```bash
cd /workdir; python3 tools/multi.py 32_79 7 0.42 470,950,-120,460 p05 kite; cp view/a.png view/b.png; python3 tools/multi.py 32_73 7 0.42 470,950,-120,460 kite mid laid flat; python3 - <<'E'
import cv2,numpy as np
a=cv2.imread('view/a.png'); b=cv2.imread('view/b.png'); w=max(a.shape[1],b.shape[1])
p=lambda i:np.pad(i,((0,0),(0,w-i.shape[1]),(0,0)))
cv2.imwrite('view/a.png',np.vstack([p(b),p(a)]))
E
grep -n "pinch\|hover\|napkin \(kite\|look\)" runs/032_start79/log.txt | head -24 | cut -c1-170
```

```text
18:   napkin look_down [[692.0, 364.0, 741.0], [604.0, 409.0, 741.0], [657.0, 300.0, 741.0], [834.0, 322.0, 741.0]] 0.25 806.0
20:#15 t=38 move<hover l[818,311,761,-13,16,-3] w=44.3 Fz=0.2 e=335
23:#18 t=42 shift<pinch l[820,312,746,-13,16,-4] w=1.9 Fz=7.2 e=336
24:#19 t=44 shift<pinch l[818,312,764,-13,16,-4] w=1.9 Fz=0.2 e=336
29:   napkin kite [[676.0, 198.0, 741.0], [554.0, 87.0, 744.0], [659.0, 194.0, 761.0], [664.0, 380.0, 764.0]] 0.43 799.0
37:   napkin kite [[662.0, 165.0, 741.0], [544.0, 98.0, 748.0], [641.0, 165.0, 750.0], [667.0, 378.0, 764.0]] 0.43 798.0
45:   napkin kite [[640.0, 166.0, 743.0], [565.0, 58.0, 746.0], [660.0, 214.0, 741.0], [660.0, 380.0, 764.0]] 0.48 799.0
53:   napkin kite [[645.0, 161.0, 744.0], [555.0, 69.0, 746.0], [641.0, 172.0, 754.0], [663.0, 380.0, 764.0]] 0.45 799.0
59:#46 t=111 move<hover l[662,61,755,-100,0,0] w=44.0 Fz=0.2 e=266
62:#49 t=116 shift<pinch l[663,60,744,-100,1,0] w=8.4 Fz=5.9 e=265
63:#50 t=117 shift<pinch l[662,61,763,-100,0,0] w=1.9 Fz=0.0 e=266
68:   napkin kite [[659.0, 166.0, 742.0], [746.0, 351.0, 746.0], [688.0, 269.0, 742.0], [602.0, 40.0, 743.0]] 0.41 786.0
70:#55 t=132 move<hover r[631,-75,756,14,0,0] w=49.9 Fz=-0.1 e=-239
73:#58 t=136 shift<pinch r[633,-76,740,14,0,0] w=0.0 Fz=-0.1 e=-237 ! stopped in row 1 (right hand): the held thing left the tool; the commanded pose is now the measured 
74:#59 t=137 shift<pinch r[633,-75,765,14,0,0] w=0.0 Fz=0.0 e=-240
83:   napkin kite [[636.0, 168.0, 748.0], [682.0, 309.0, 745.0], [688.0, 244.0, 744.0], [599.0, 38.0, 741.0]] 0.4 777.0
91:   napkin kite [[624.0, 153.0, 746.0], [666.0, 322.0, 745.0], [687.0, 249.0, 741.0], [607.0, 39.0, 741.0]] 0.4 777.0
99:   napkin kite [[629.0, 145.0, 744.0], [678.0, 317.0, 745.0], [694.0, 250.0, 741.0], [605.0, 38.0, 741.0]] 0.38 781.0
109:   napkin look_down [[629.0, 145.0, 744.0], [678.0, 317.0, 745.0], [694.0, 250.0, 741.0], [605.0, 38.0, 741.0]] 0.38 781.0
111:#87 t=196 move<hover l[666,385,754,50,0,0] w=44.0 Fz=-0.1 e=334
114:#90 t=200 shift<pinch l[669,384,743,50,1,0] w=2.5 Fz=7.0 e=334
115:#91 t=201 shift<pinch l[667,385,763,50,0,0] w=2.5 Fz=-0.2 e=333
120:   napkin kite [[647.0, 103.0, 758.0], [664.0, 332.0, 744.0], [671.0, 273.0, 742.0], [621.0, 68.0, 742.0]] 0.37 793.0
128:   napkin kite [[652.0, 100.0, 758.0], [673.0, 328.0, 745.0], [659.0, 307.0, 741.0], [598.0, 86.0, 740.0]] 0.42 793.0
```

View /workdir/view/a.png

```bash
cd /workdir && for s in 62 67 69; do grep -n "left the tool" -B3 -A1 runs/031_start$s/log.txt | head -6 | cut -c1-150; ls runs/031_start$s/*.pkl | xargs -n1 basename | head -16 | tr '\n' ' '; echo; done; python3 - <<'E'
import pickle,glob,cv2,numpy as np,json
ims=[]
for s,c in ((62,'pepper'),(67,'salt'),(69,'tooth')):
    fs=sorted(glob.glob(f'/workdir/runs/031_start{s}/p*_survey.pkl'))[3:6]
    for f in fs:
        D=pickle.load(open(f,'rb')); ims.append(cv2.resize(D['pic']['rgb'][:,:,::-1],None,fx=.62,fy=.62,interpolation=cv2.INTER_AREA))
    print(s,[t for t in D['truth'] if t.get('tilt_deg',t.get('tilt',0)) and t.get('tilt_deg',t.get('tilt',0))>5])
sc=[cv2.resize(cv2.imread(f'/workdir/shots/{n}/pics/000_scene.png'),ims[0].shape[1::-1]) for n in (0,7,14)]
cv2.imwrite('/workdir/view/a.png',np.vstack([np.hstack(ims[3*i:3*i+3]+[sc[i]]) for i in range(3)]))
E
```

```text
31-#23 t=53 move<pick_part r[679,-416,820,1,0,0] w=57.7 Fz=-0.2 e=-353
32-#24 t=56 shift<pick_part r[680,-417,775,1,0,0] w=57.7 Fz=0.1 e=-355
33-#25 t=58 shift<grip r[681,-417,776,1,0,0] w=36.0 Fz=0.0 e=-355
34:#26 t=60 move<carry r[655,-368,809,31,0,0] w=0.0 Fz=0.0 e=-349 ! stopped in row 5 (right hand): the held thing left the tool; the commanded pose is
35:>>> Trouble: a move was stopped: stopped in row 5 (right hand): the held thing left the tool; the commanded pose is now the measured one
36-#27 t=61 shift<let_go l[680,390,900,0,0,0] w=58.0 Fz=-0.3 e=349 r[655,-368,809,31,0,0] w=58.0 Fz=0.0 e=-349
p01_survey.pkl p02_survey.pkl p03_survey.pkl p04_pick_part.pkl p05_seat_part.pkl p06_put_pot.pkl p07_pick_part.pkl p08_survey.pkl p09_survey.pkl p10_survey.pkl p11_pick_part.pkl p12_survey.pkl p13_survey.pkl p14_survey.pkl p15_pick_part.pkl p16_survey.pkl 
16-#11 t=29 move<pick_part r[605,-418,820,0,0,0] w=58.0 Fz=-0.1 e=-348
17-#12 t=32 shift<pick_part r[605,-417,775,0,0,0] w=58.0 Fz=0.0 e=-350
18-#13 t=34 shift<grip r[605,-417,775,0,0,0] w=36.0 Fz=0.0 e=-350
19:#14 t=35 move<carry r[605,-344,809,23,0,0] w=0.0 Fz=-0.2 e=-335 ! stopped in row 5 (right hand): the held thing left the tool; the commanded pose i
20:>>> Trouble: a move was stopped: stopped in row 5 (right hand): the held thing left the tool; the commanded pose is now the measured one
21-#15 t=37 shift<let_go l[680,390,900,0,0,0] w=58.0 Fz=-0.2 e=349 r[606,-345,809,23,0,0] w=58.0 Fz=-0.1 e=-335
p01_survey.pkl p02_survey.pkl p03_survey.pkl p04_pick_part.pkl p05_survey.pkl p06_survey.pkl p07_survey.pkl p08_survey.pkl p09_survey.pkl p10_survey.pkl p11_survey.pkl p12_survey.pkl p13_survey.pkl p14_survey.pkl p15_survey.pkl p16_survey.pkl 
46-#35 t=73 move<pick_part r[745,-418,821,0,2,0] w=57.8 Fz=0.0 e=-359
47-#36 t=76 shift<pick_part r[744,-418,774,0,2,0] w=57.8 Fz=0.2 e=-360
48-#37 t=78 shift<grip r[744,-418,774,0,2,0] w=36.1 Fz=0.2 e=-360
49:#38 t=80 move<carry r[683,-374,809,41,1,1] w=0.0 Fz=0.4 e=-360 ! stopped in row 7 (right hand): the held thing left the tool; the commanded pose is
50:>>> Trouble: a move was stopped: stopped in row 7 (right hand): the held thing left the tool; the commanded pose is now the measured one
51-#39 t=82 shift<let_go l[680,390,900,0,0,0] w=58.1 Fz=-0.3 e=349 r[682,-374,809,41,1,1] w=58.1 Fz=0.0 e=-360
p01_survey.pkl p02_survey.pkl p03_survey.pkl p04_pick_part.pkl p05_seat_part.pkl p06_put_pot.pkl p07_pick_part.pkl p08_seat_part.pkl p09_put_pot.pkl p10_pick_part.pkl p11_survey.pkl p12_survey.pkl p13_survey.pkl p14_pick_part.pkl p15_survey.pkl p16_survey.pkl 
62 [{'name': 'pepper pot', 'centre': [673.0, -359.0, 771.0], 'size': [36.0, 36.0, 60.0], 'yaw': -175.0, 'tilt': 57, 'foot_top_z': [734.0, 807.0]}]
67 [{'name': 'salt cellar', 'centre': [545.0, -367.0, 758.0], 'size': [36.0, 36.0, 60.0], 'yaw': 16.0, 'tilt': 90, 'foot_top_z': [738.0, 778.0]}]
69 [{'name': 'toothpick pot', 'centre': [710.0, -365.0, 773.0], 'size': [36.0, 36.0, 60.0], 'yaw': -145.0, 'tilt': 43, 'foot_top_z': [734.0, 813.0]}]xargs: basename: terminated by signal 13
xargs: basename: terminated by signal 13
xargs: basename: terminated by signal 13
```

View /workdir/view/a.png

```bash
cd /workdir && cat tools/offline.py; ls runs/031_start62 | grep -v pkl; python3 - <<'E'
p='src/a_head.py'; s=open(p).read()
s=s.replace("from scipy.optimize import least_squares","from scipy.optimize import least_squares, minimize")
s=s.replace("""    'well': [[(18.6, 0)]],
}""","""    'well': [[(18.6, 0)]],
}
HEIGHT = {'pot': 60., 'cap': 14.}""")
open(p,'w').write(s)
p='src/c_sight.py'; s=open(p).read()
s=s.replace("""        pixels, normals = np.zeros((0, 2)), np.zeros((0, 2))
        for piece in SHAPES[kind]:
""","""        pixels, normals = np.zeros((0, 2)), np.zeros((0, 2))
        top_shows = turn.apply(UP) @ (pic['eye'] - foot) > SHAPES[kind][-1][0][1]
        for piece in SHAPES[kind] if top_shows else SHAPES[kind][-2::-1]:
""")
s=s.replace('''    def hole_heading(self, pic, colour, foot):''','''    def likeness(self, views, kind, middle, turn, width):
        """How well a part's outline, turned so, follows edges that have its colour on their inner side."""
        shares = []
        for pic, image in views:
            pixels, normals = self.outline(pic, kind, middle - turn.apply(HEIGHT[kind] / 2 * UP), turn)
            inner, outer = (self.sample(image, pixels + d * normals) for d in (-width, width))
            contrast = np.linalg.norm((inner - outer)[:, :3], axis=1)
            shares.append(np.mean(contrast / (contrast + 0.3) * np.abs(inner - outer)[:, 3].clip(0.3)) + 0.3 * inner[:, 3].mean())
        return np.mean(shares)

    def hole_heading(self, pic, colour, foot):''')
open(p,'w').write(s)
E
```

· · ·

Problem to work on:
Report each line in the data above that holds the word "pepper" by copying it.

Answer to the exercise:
for s,c in ((62,'pepper'),(67,'salt'),(69,'tooth')):
62 [{'name': 'pepper pot', 'centre': [673.0, -359.0, 771.0], 'size': [36.0, 36.0, 60.0], 'yaw': -175.0, 'tilt': 57, 'foot_top_z': [734.0, 807.0]}]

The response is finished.